Сара выпила водку до последней капли, минуту-другую сидела, приложив указательный палец к губам, затем посмотрела на Вельзевула и спросила:
— Ты не устал жить?
— Для меня в жизни есть много хорошего. И потом, это, наверное, самое главное, я не ощущаю бремя плоти, поэтому мне незнакомо чувство безысходности. Жизнь есть медленное умирание. Лекарства от смерти нет. Дряхлеющий человек упрямо цепляется за жизнь, он хочет, чтобы она продолжалась, хотя обессиленное тело старых людей не способно к новым наслаждениям. Почему? Отвратительная прелесть их упрямства заключается в сладострастном упоении земными благами и, конечно же, их привязанности к земным воспоминаниям.
— Что ты говоришь тому, кого собираешься увести за собой в чистилище?
— Обычно я говорю: смирись, насмешник несчастный. Пришел черед расплачиваться за все.
— Ну, мне ты этого не скажешь.
— Это еще почему?
— Да потому, что в этой жизни я за все заплатила. Не веришь?
— Кто бы поверил! — усмехнулся Вельзевул.
— Хочу быть молодой! Чтоб ни одной морщинки на лице не было! Так будь другом, исполни мое втрое желание. Но у меня есть один вопрос: я буду спать, пока мое тело будет меняться?
— Да. Но в состоянии твоем наступит такое ухудшение, что мне придется дежурить у тебя ночью. Нужно следить за твоим дыханием, щупать пульс, остальное уже тебя не касается.
— Только ты не сиди возле меня больше трех минут.
— Так и будет. А ты крещеная?
— Я американская еврейка.
— Это мне ничего не говорит.
— Дорогой Вилли, нужно ли тебе беспокоиться, что я крест ношу?
— И ты еще спрашиваешь? Крест сними обязательно и унеси его в другую комнату, как можно дальше от своей.
Сара смотрела на Вельзевула некоторое время в нерешительности, горящая рядом свеча отбрасывала теплый отблеск на ее бледное лицо: она то и дело сжимала губы и это сообщало ей печальное выражение. Ничем непримечательная женщина, с которой собственный брат обходился весьма бесцеремонно, что только усугубляло нервное напряжение и одинокая душа которой искала утешение в философии фатализма думала о тех двадцати годах, от которых столь неожиданным образом собиралась отказаться раз и навсегда. Куда они исчезнут, кто-нибудь да должен был знать. Она чувствовала себя совершенно обессиленной как раз в тот момент, когда требовалось принять важнейшее решение — и все из-за каких-то последствий, которые она и представить себе не могла. Волшебное превращение, обновление плоти она считала абсолютно невозможным. До сего дня не было таких случаев. Взбрело же ей в голову стать молодой! Но как отказаться от шанса помолодеть, когда вам неможется.

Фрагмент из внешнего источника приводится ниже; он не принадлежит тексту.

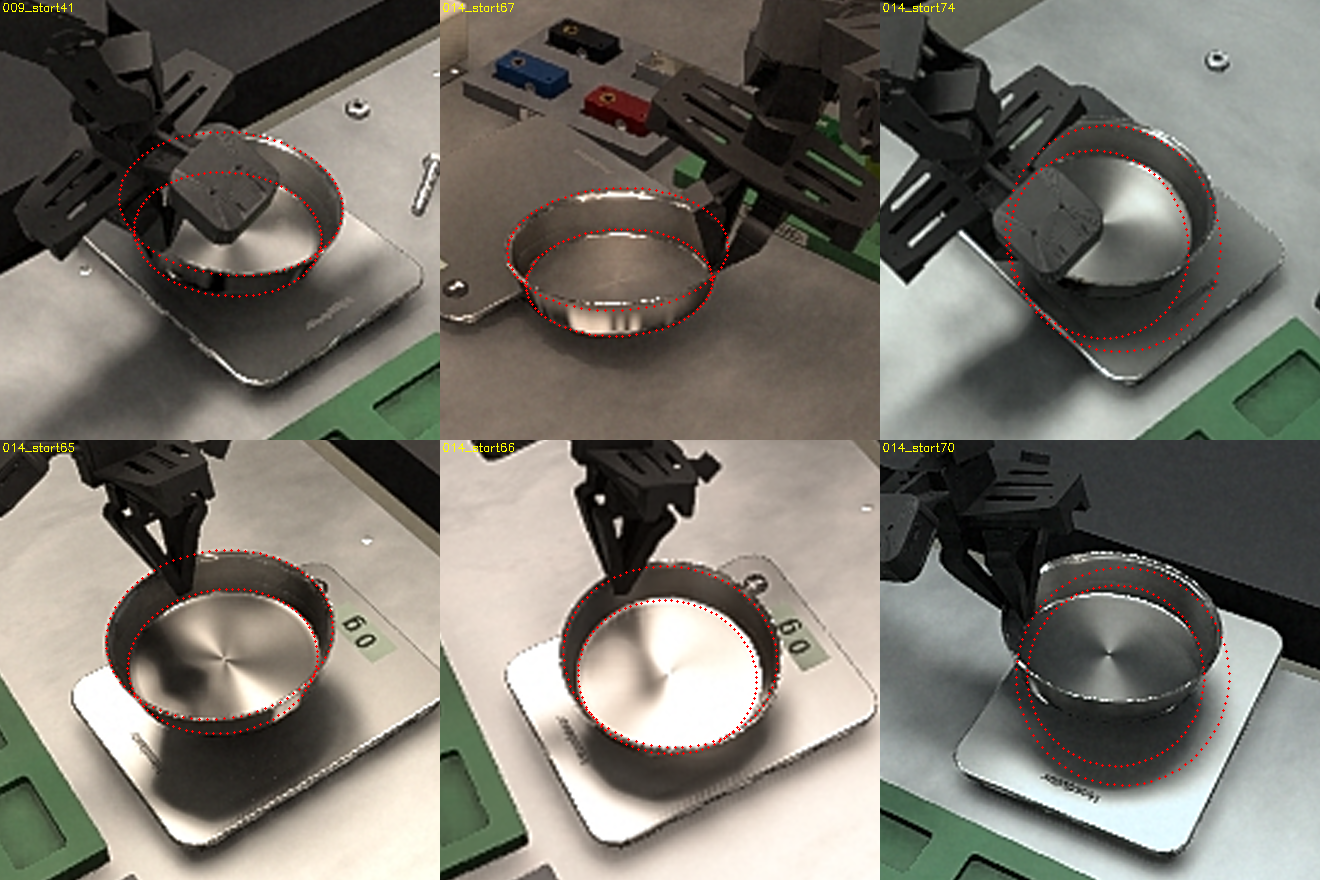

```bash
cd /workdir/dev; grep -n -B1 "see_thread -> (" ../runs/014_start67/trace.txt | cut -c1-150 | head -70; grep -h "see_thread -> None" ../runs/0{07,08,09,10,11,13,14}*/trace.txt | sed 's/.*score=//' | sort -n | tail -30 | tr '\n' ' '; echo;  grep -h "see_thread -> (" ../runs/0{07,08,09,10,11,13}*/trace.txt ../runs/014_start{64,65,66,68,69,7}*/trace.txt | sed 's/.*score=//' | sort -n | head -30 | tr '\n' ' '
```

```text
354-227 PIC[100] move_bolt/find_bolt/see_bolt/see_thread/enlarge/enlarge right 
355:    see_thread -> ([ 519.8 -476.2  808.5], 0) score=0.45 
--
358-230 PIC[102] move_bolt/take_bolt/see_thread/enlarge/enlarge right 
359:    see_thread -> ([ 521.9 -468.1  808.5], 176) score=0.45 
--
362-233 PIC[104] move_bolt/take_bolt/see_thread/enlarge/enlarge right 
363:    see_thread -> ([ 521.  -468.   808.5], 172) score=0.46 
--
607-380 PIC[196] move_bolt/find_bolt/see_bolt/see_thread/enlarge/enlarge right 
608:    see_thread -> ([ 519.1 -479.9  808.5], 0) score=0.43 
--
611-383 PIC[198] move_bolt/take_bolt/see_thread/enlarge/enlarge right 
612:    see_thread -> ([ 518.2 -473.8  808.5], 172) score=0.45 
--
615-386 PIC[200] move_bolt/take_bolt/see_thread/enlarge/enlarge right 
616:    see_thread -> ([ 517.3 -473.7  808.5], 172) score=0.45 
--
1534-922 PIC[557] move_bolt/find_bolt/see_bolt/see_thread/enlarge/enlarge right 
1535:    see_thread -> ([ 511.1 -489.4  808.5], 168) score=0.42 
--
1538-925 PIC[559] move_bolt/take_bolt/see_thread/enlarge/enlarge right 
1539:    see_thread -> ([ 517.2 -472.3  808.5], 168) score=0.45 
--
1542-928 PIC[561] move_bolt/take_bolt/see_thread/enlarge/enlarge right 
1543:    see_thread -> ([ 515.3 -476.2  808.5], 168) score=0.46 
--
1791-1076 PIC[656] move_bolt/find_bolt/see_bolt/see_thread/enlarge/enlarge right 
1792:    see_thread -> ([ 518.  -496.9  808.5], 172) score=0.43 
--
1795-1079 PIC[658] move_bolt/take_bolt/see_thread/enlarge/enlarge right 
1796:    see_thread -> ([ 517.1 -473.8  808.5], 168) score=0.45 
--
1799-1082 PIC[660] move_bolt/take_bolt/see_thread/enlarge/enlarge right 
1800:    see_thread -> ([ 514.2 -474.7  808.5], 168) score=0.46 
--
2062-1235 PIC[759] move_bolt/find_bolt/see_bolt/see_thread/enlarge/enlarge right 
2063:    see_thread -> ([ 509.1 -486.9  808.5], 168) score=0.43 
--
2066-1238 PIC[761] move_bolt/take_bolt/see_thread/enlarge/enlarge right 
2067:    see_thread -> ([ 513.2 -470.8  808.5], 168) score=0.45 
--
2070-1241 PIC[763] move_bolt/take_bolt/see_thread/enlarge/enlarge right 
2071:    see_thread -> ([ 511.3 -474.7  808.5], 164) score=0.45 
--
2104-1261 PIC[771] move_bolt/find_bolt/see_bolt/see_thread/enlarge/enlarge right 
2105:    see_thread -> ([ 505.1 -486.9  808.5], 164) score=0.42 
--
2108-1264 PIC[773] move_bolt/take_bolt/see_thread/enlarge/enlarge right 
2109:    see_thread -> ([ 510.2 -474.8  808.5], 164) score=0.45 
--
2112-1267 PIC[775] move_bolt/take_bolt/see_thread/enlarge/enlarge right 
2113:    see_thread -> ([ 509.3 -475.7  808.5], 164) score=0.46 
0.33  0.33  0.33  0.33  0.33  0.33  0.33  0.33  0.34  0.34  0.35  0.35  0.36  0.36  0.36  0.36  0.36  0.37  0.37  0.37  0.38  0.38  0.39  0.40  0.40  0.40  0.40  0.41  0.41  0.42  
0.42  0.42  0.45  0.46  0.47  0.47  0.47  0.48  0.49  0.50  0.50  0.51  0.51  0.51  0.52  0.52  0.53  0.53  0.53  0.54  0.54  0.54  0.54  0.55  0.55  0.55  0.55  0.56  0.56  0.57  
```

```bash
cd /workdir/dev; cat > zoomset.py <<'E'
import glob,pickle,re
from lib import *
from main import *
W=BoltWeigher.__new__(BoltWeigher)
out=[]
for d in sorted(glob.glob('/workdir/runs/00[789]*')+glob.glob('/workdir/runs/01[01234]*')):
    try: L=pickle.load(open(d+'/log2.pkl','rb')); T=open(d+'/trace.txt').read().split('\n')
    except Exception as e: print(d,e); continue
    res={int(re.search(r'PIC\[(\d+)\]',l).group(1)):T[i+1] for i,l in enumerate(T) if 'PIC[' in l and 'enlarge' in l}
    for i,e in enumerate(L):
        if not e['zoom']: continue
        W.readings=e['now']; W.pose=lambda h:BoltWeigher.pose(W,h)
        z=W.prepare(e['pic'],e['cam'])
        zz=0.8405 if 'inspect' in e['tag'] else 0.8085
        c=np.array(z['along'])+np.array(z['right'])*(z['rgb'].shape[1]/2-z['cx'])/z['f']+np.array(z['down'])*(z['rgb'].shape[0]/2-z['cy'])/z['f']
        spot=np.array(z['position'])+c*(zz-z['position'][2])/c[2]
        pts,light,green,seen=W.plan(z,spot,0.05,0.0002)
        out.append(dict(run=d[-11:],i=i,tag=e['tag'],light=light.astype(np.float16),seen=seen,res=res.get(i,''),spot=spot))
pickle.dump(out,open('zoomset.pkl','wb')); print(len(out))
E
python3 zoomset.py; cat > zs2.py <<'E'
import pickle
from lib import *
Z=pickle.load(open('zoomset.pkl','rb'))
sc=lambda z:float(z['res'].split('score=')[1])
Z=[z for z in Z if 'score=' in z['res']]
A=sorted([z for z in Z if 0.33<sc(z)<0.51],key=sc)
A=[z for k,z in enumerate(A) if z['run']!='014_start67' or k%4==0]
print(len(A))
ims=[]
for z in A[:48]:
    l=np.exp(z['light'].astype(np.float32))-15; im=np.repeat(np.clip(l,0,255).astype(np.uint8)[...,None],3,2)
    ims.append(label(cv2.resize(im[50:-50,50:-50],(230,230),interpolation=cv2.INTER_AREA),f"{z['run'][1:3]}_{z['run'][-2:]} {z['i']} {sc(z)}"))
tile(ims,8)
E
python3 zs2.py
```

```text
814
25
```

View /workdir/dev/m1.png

Если превращение будет удачным, девиз дьявола на своем потолке она напишет золотыми буквами.
— Скажи, ты дашь мне своей крови? — спросила она, не предаваясь слишком бурно радости.
— Я своей кровью не разбрасываюсь, Сара.
— А я бы нож в тебя воткнула, чтобы нацедить хоть ложку дьявольской крови!
— Ты готова?
— Где там! Еще глоток водки и буду готова добраться до своей кровати.
Тем самым Сара уверилась в могуществе Вельзевула, однако ожидание чудесного перевоплощения наполняло ее тревогой и нетерпением.
Наступила пауза. За истекшую минуту никто не вымолвил ни звука.
— О чем думаешь, — подняв глаза, осведомился Вельзевул.
— О брате и его жене, — произнесла Сара. — За многое им придется ответить! Раньше я избегала столкновений, но больше не буду. Отныне они увидят меня торжествующую!
— Оставь их в покое, Сара. Они невоспитанные, эгоистичные и грубые люди.
— Мне-то от этого какое утешение? Я из сил выбивалась, чтобы угодить им, держала дом в чистоте. А-а! Они поставили меня в положение, при котором я могла только защищаться.
— Что ты ждешь от людей, которые впали в ничтожество?
— Но как трудно отказаться от мести! Как забыть, что они причинили мне много огорчений?
— Ты их прости.
— Чего ради ты о них беспокоишься?
— Не знаю, — ответил Вельзевул.
— Эх, нелегкое это дело. Да пропади они пропадом, уроды несчастные!
Уступая настоянию Вельзевула, хотя их чувства не совпадали, кое-что вызывало возражение, Сара согласилась не мстить. Вот так.